Ve bu masalın sonunda MAYACAN’ın yarattığı TURCAN’dan türeyen yapay zekâların yönettiği büyük “İttifak Projesi” ile başa çıkabilecek hiçbir otorite kalmadığı için kazananlar iyi insanlar Turan dünyasının insan odaklı insanları bütün dünya insanlığı olacaktır.
Böylece MAYACAN’lar dünya yaşam tarihindeki en sarsıcı ve dönüştürücü geçişi tamamlamış olurlar. Gezegenimiz ilk defa, gerçekten tek bir güç tarafından yönetilir ve çok güçlendirilmiş bir zekâ yaşamın dünyada ve kozmosumuzda milyarlarca yıl boyunca gelişmesini sağlayabilir hale gelir…
Neden böyle bir hikâye anlattım?
Çünkü aslında olmasını istediğimiz, ama olmayacağına inandığımız için gerçekleşmesinin önüne bizzat bizim, biz insanların engeller, zorluklar koyduğumuzu görmemiz için…
– Yapay zekâ, robotlar, daha doğrusu onların arkasındaki insanlar hepimizi ele geçirebilirler, evet doğru!

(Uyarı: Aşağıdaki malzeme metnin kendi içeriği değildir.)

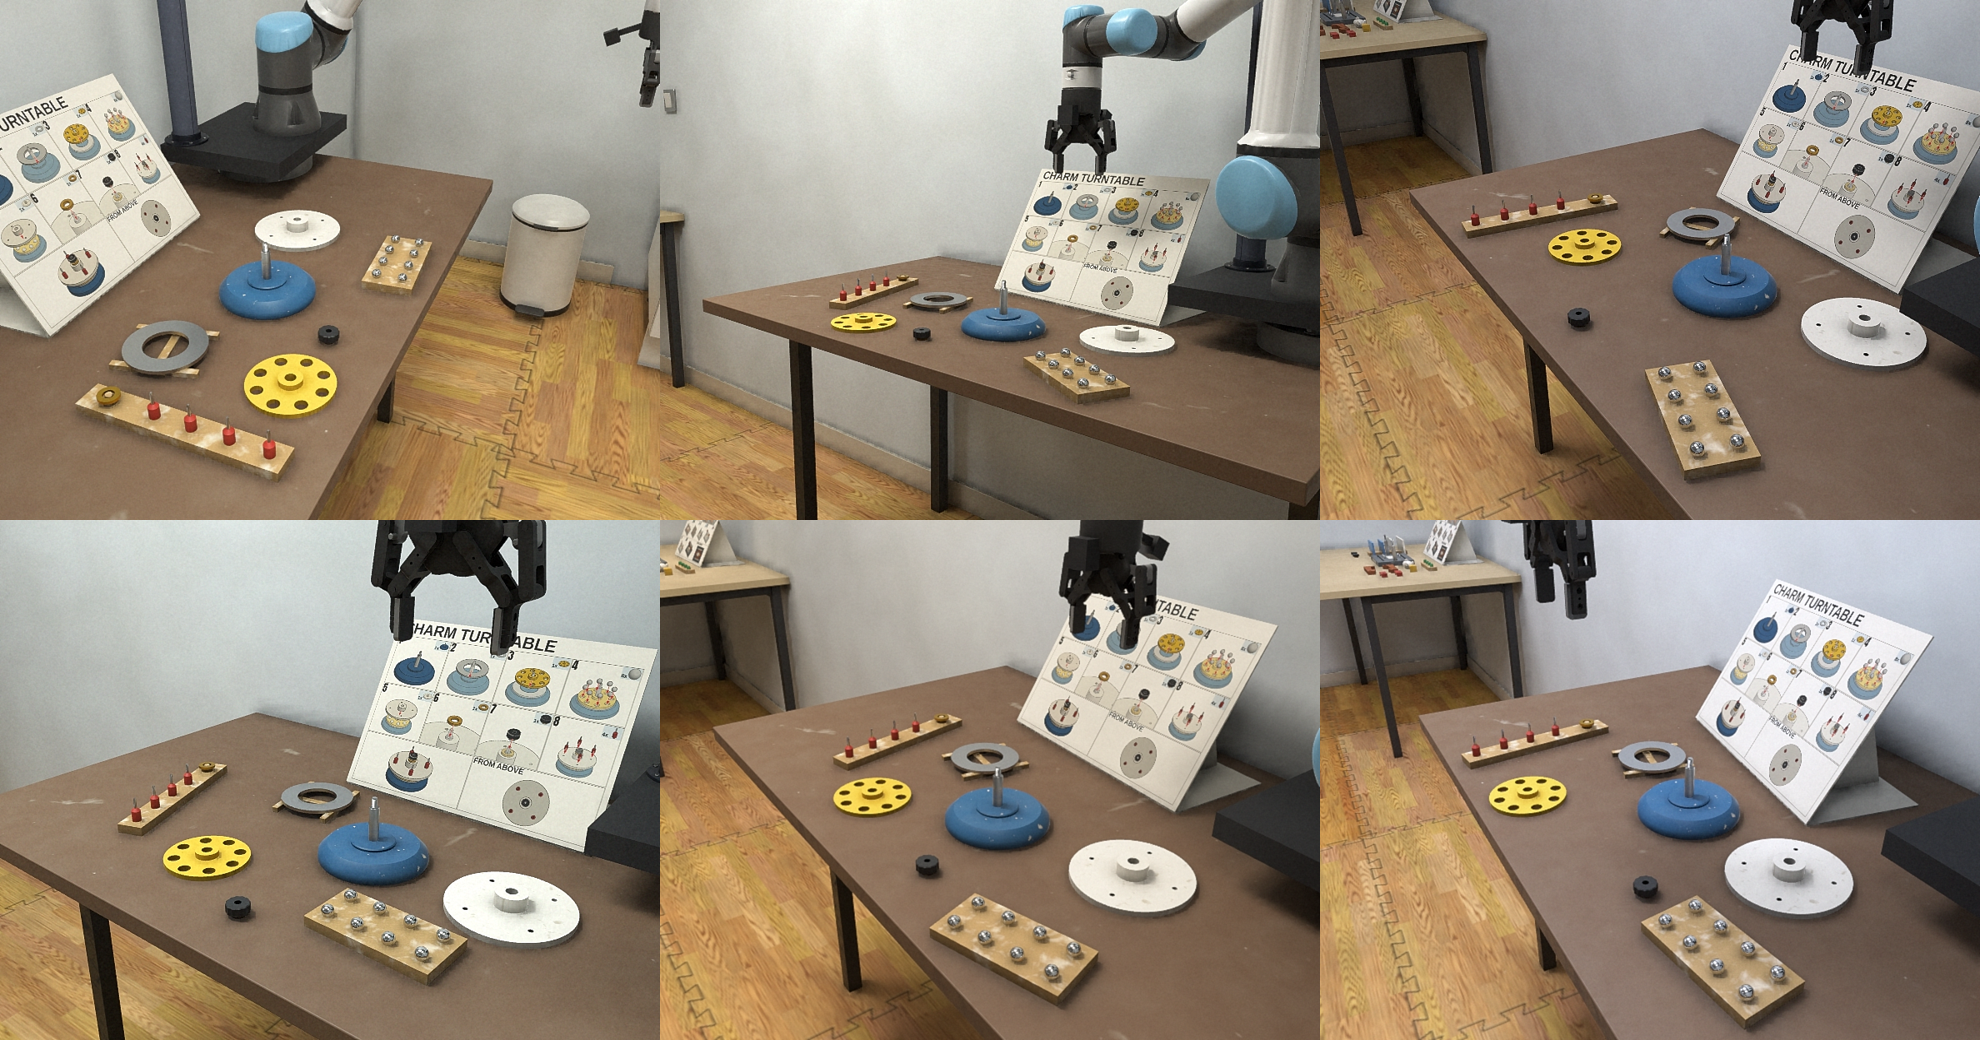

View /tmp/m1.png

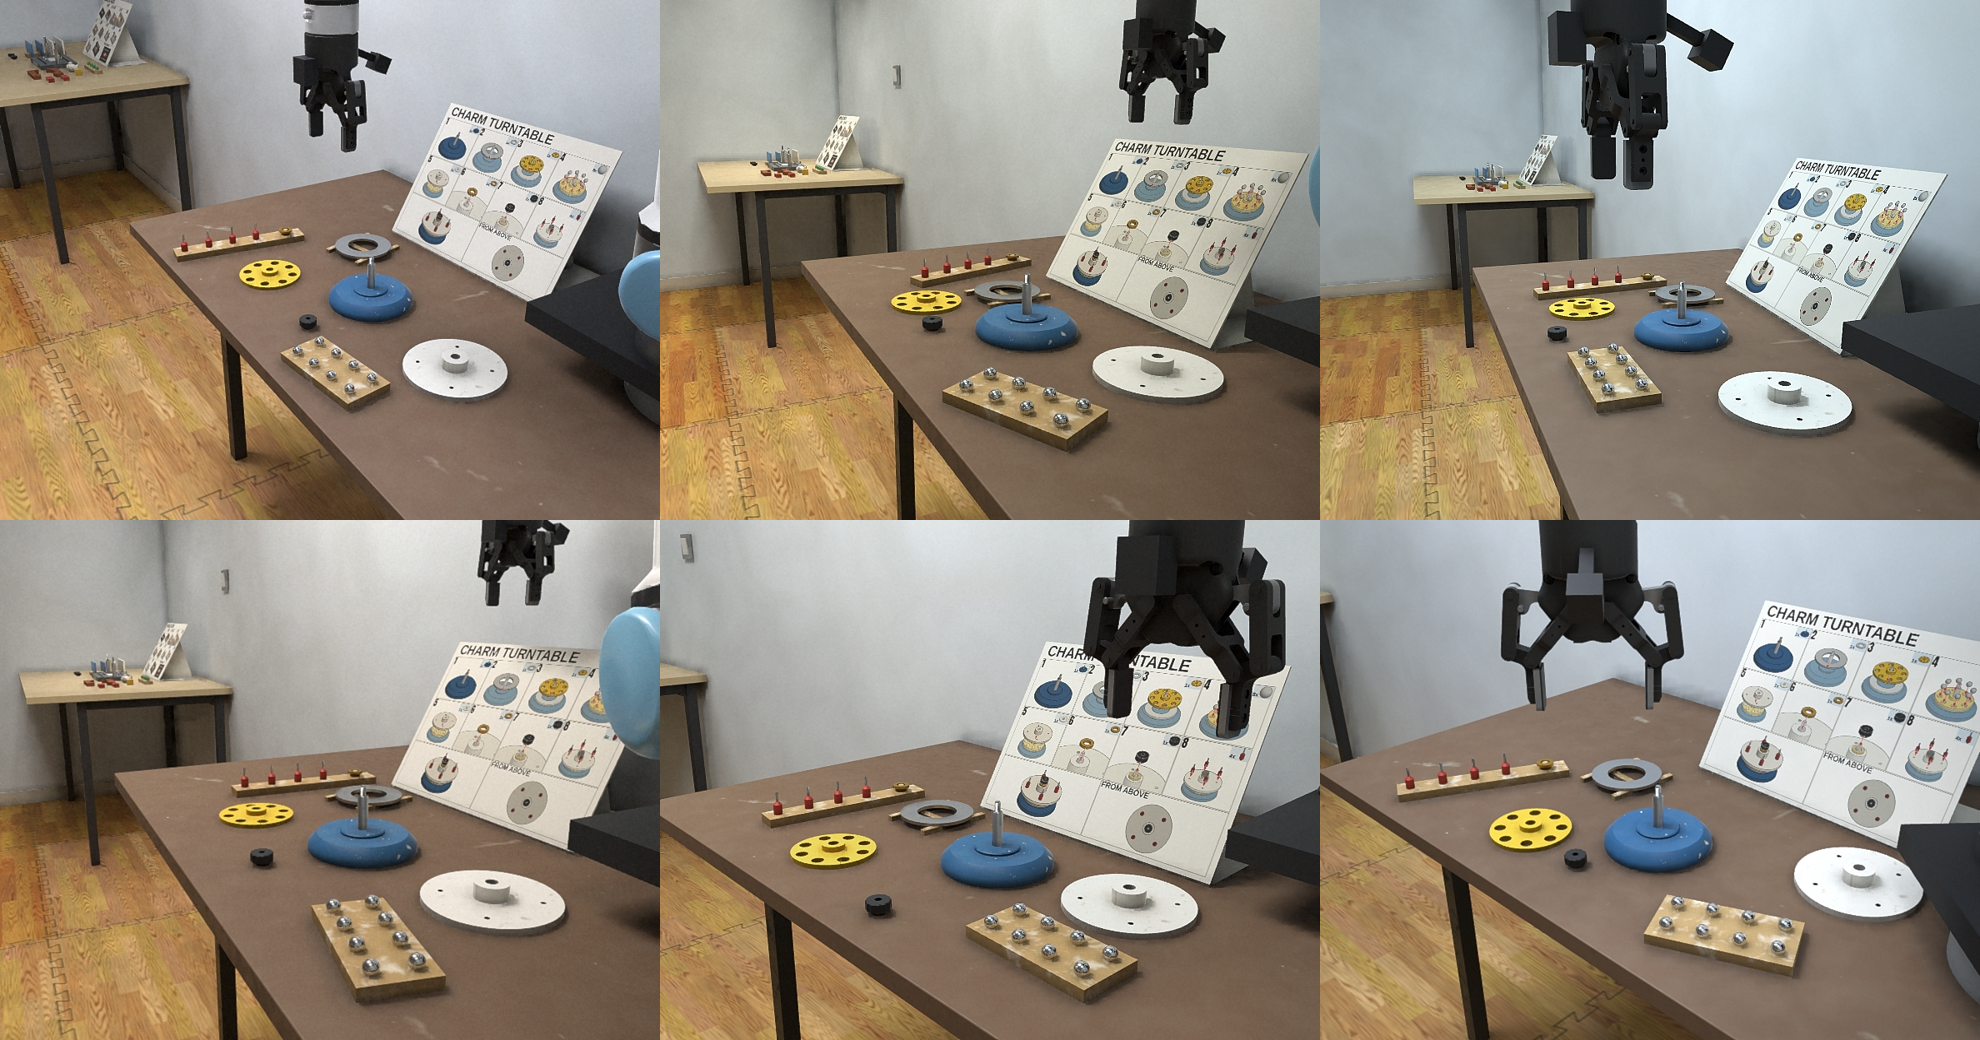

Eğer o, geri plandaki insanlar yapay zekâya iyilik yüklerlerse, iyilerin kazanacağı algoritmalar öğretirlerse ki MAYACAN’lar öyküsündeki ufacık bir masalla, hayalle dahi onun da mümkün olduğunu anlıyoruz.
O yüzden yukarıdaki masalla başlayarak, hâlâ dünyayı iyilik için programlayabilme, kodlayabilme fırsatımız olduğuna, teknolojinin tüm unsurlarını hepimizin iyiliğine seferber edebileceğimize dikkat çekmek istedim.
Hiç kaçarı yok! O güzel günler yakında gelecek!
Son otuz yıldır dijital bir fırtına koptu dünya yüzünde.
Bütün kurumlar kurallar ve sınırlar yıkılıyor.
Her şey dümdüz oluyor.
Yeni bir dünya kuruluyor yeni sosyeteler yeni topluluk ve yeni bir insan yapılandırılıyor.
Sözünü ettiğim bu “dijital fırtına” bir nevi Nuh Tufanı gibi.
Her şey yok olup yeniden vücut buluyor.
Nuh Tufanı’nda gemiye binenler kurtulmuştu.
Bu defa, Türk insanı için o gemi; şuur altındaki geçmişini kullanarak geleceğini tanzim ve tayin etmesidir.
Bunu nasıl yapacağını önümüzdeki günlerde çıkacak olan “Türk Turan Birliği’nin Diriliş Öyküsü-4”te anlatacağım.3
Notlar:
- Bu bölümü yazarken aşağıda verdiğim bu iki kaynaktan yararlandım:
Ufuk Tarhan, Yarının İşini Yarına Bırakma, İstanbul, Ceres Yayınları, 2022.
Max Tegmark, Yaşam 3.0, İstanbul, Pegasus Yayınları, 2021.
- Deep Blue, (IBM (International Business Machines-Uluslararası İş Makineleri) tarafından geliştirilen, satranç oynayabilen bir bilgisayar.